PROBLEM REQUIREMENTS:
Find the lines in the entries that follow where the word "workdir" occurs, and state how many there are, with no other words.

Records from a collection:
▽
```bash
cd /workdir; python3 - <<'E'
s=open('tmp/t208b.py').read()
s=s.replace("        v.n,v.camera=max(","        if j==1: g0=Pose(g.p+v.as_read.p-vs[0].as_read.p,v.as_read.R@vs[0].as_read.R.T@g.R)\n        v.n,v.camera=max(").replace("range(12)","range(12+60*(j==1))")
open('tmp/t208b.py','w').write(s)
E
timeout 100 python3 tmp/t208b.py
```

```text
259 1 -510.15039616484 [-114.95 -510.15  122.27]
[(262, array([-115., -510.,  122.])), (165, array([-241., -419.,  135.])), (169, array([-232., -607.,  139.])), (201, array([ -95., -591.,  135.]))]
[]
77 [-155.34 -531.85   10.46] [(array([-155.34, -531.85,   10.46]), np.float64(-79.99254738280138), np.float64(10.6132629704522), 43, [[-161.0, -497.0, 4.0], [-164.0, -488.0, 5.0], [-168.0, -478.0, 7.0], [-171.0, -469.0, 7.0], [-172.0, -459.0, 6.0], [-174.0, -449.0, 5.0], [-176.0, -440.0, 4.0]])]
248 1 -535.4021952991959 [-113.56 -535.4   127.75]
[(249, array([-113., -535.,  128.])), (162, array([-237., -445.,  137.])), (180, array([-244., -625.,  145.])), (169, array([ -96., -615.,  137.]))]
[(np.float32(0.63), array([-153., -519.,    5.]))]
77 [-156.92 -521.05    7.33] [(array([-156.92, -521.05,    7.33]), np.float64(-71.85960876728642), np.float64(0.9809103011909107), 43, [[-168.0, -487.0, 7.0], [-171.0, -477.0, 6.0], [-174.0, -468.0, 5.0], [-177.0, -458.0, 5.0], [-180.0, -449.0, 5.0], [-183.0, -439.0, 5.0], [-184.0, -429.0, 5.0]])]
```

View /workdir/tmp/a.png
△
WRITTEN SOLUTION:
2